Beyond Shangri-La chronicles relations between the Tibetans and the United States since 1908, when a Dalai Lama first met with U.S. representatives. What was initially a distant alliance became more intimate and entangled in the late 1950s, when the Tibetan people launched an armed resistance movement against the Chinese occupiers. The Tibetans fought to oust the Chinese and to maintain the presence of the current Dalai Lama and his direction of their country. In 1958, John Kenneth Knaus volunteered to serve in a major CIA program to support the Tibetans. For the next seven years, as an operations officer working from India, from Colorado, and from Washington, D.C., he cooperated with the Tibetan rebels as they utilized American assistance to contest Chinese domination and to attain international recognition as an independent entity.

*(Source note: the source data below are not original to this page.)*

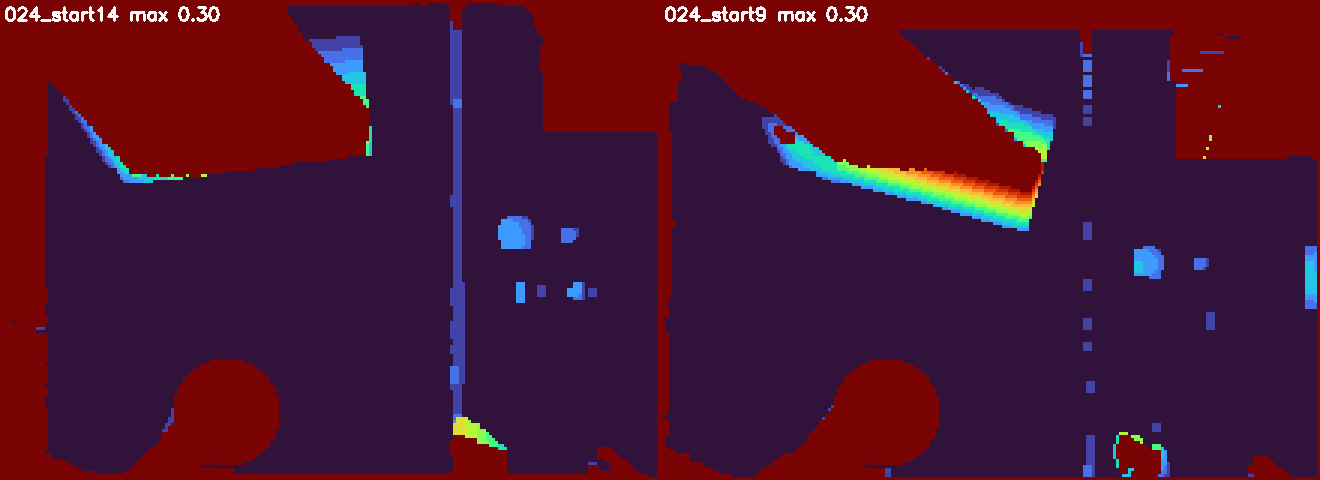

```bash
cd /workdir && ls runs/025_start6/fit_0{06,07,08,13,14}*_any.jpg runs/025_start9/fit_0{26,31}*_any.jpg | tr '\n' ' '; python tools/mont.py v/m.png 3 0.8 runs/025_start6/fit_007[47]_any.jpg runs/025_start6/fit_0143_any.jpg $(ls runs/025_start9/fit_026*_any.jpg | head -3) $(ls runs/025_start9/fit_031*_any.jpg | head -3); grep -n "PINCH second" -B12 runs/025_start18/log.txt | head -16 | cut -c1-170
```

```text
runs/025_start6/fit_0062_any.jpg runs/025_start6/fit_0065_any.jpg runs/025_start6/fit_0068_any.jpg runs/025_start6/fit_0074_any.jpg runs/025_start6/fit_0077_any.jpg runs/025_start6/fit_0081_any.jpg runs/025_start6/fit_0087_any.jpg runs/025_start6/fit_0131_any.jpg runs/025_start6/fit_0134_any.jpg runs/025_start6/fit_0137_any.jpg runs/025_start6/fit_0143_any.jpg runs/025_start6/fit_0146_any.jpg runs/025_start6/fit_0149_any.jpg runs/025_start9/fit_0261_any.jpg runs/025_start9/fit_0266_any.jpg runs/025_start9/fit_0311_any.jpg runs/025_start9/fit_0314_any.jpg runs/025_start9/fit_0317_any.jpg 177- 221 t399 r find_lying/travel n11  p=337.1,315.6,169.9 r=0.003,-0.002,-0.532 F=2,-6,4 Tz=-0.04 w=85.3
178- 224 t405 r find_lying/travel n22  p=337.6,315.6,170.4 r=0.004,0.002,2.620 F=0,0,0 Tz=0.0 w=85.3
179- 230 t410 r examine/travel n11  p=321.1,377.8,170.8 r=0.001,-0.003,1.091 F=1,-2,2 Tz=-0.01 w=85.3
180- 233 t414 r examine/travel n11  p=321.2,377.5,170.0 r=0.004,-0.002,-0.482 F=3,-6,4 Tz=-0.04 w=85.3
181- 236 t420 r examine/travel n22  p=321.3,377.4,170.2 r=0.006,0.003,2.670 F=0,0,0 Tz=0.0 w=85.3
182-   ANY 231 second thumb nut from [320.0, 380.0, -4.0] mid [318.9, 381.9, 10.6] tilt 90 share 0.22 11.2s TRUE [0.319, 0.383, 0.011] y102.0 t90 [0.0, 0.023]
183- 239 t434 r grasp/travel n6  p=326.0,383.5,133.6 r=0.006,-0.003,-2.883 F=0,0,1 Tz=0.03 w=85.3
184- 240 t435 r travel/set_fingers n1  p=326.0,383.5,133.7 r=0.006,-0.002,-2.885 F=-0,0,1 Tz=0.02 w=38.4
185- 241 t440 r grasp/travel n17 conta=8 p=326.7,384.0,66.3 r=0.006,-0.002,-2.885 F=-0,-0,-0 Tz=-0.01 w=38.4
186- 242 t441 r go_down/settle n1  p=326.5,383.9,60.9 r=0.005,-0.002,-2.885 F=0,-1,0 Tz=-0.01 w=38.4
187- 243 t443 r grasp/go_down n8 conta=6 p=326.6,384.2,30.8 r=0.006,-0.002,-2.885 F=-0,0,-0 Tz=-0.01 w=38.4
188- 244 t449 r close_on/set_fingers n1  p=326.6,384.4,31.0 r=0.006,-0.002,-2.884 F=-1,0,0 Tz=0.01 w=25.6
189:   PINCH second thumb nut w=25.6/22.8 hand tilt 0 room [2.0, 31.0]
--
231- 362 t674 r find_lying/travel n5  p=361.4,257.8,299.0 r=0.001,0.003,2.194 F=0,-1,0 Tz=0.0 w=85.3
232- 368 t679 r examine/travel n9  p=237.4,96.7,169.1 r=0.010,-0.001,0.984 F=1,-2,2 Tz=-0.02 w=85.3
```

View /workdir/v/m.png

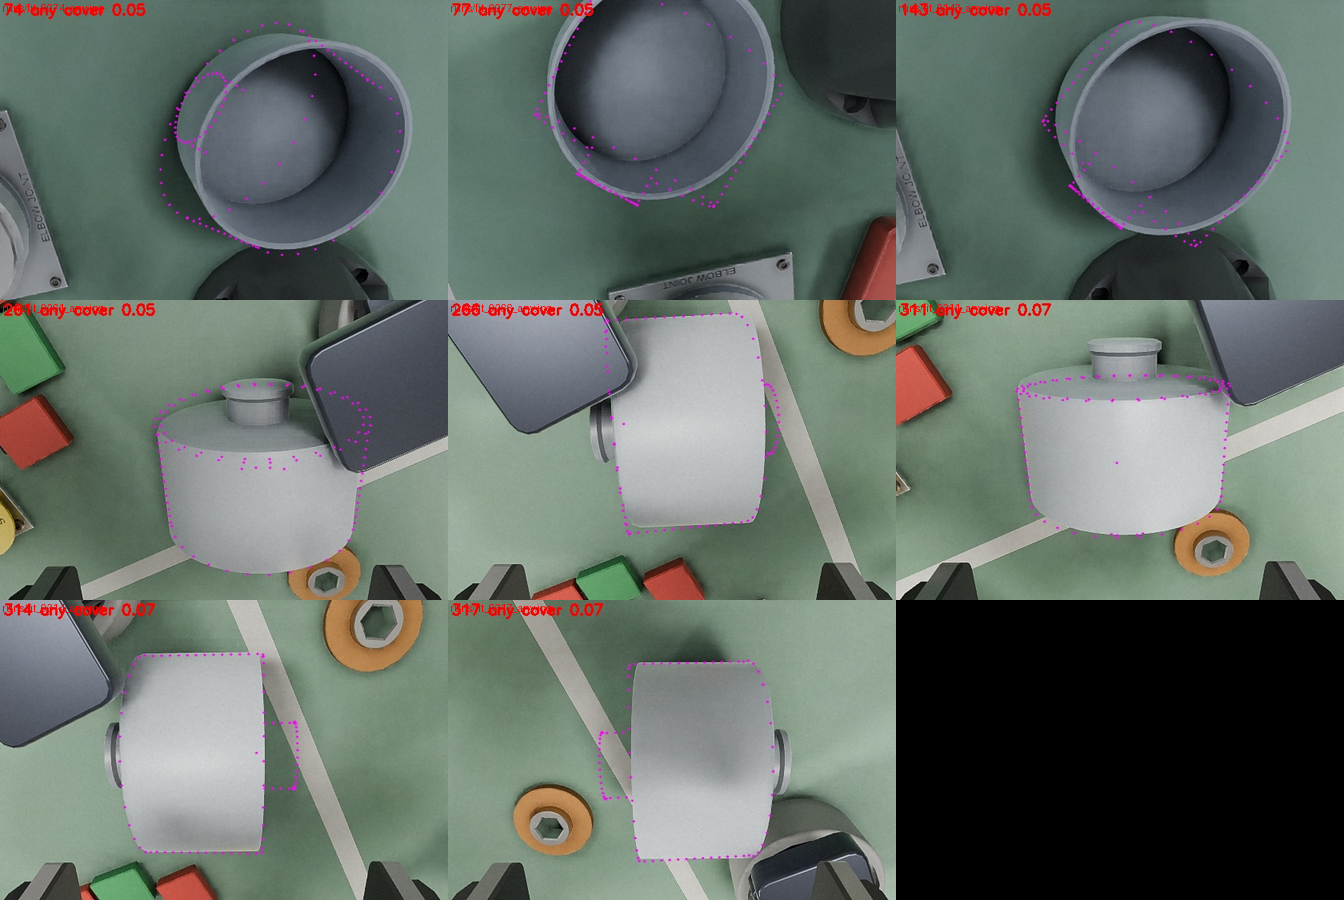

Since the late 1950s, the rugged resolve of the Dalai Lama and his people and the growing respect for their efforts to free their homeland from Chinese occupation have made Tibet's political and cultural status a pressing issue in international affairs. So has the realization by nations, including the United States, that their geopolitical interests would best be served by the defeat of the Chinese and the achievement of Tibetan self-determination. Beyond Shangri-La provides unique insight into the efforts of the U.S. government and committed U.S. citizens to support a free Tibet.

The book is published by Duke University Press.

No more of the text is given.